Chris Cillizza makes a good point on the Electoral College when he points out that it was a major challenge for the Republicans way before they chose Donald Trump as their nominee. In fact, I don’t think the reporting on this has been very good, in general.

There’s often acknowledgement that the RNC did a post-election autopsy in 2012 to determine what they need to do differently, and people write about the fact that the party ignored its own advice with extreme prejudice by becoming more hostile to Latinos and more alienating to young voters. But, what’s not often noted is that there are actual states that the Republicans need to flip into their column to win a presidential election.

Those states are identifiable. We’re talking about minimally winning the states that Bush won, including most importantly Ohio, Florida and Virgina. But to get any margin of error, they need to flip Wisconsin or Pennsylvania or maybe even Michigan.

The party has in no way been focused on this task over the last four years.

Now, Trump probably has some potential to get votes in the Rust Belt that weren’t available to Romney, but that has nothing to do with the party’s strategy for winning this election. They have not spent one moment trying to prepare the ground in the states they need to win.

Rather, they’ve been pushing swing states like Florida, Virginia, Colorado, New Mexico, New Hampshire, and Nevada into safe or nearly safe Democratic territory.
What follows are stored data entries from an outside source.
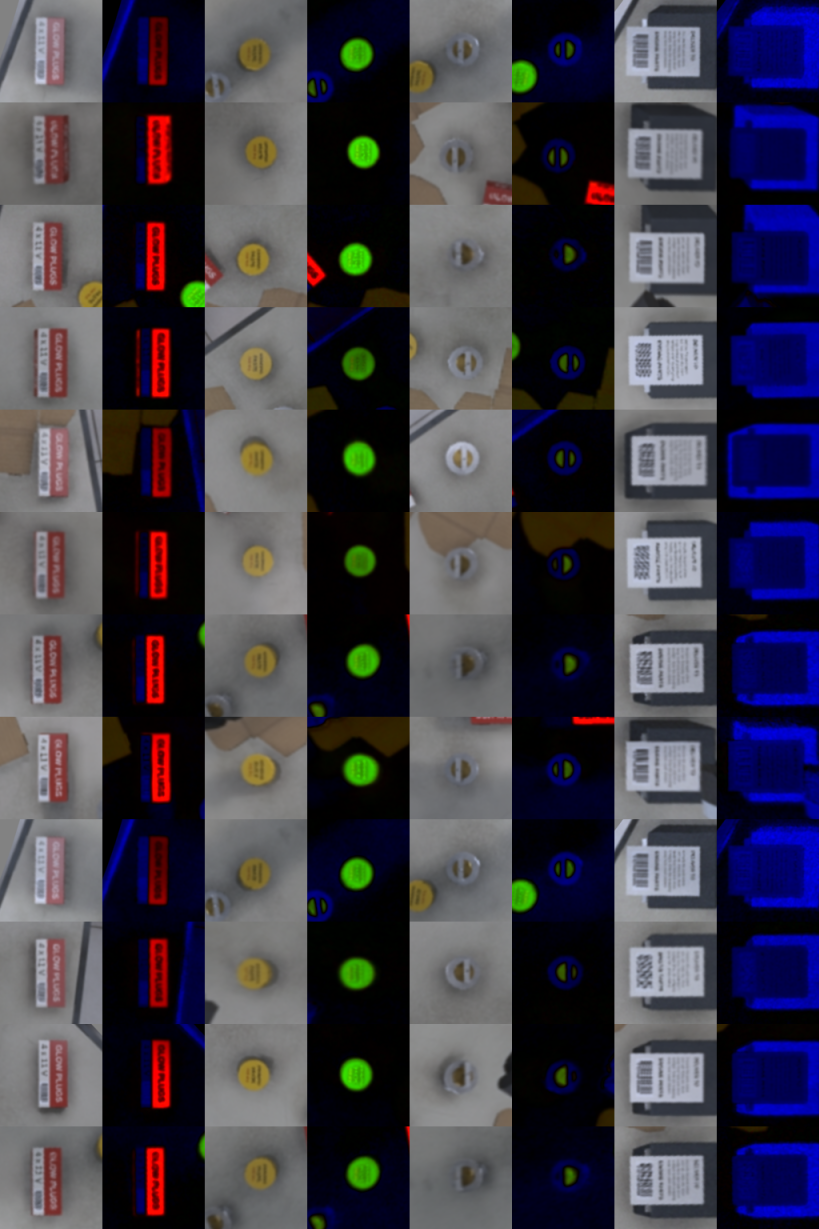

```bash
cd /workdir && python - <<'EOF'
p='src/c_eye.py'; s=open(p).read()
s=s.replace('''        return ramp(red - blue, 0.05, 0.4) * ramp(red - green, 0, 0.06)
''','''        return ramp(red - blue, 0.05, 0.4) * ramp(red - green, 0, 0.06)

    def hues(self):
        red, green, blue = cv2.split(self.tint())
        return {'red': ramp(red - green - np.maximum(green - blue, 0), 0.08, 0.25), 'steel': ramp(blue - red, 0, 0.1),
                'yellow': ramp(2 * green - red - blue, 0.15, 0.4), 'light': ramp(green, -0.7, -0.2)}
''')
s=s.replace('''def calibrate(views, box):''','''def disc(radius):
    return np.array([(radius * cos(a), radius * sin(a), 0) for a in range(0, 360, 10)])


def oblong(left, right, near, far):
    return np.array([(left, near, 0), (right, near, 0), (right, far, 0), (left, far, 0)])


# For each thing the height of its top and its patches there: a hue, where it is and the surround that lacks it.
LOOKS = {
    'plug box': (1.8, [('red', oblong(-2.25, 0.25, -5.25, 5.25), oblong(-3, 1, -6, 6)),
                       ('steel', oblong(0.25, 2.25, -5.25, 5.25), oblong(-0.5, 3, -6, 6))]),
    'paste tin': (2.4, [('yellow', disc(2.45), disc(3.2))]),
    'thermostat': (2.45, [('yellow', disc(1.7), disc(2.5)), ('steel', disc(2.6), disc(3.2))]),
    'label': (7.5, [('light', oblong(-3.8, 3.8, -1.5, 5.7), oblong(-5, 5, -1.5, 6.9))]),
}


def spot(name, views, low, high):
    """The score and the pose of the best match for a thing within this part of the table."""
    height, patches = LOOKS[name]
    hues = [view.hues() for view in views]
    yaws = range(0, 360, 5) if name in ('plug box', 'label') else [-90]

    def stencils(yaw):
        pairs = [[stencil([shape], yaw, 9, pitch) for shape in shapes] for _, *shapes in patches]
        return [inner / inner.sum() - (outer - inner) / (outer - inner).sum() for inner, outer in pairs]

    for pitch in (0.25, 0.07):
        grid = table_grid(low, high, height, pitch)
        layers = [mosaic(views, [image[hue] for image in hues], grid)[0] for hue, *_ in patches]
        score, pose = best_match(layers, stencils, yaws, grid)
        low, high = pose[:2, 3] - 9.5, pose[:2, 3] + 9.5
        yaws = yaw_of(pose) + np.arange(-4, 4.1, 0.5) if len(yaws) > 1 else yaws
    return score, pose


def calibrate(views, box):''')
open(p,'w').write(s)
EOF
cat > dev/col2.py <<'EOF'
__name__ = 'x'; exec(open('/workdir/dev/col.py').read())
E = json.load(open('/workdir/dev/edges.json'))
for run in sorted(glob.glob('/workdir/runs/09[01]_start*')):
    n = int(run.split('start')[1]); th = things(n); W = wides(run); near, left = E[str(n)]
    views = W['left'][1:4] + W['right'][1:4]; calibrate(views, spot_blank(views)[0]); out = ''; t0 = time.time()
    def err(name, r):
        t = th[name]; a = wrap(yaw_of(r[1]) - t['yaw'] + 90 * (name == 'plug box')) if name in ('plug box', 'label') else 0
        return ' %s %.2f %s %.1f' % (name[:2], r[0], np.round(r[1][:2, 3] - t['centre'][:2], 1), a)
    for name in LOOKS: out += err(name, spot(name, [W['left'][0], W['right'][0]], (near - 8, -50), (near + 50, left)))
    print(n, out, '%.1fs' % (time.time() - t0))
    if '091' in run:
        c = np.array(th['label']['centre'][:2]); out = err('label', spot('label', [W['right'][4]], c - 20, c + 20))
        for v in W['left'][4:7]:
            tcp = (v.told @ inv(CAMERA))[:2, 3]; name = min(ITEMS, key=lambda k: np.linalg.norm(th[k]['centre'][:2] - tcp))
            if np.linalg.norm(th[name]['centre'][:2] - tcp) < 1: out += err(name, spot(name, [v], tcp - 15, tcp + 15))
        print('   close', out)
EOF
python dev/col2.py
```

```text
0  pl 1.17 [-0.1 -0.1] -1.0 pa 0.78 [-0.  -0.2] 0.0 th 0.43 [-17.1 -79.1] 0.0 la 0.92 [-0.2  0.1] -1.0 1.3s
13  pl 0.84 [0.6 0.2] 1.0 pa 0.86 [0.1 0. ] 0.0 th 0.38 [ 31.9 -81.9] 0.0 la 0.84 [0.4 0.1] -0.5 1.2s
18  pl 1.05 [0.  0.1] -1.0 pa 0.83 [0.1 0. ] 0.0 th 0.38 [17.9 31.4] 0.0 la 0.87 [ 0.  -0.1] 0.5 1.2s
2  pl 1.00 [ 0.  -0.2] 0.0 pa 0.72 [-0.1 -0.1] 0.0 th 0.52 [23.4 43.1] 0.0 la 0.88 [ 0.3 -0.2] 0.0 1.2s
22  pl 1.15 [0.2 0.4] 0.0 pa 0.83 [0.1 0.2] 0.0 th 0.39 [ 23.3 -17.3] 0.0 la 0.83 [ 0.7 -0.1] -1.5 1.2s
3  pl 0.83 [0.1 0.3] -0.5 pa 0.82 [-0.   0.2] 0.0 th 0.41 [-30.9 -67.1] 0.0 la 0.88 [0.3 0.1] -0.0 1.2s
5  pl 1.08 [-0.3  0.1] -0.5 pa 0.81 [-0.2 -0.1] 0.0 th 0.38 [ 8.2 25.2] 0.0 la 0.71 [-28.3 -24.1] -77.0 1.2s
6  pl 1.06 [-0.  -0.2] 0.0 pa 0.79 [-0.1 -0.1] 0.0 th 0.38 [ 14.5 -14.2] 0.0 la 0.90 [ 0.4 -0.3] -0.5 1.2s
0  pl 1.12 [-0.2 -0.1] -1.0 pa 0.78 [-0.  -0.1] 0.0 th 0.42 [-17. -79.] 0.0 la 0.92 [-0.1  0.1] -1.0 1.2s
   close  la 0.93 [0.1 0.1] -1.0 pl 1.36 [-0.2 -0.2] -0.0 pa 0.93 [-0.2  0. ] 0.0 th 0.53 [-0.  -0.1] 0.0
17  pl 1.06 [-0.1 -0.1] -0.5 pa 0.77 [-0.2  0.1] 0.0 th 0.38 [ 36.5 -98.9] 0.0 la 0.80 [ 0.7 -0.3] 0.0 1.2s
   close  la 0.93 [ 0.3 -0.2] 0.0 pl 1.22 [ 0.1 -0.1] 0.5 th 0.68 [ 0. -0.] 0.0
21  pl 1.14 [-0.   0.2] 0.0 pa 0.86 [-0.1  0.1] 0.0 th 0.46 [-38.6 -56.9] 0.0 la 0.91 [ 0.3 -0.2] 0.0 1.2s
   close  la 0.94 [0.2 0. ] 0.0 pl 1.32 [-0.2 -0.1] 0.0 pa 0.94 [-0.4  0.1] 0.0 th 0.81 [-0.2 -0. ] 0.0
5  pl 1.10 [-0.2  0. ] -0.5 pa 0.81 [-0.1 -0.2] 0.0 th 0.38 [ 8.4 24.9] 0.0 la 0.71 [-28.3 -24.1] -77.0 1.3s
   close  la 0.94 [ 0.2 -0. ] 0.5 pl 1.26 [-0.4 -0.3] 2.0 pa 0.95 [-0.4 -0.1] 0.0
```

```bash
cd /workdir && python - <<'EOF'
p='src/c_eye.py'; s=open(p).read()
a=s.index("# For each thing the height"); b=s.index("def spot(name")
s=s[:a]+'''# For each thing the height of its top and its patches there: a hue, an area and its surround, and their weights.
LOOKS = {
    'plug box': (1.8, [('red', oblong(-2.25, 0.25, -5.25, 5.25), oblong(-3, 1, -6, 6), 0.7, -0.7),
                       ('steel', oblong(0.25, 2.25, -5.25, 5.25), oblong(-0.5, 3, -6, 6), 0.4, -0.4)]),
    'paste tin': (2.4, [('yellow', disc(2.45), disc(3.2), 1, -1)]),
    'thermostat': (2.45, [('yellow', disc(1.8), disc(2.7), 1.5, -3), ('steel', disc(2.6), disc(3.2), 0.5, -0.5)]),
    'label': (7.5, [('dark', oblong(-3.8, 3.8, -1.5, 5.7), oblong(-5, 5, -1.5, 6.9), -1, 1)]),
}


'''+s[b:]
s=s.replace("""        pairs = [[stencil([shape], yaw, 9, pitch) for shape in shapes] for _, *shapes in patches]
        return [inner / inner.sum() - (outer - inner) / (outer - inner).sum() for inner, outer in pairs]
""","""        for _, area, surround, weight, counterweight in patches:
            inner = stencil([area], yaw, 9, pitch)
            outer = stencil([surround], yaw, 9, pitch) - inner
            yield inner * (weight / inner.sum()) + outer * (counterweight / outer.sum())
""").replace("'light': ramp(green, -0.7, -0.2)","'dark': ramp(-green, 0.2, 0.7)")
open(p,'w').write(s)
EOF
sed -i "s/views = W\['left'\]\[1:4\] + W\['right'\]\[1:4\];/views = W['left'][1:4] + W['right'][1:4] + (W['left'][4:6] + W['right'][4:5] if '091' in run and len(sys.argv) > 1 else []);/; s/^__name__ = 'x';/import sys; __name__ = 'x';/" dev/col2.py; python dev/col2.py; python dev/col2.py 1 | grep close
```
For some of us who have had one eye on the Electoral College every day for the entirety of Obama’s second term, the Republicans’ behavior has been so detached from the task at hand that this coming election has never seemed much in doubt. It’s like they wanted to hand it to the Democrats on a platter.

By nominating Trump, they’ve at least shuffled the board a little bit. Most likely, they’ve made it worse by putting Georgia and Arizona into the swing state category without doing enough to actually flip any states to them. But this is still better in my opinion, because even a bad longshot bet is a better gamble that a surefire loser.

Either way, though, they have not solved their Electoral College problem.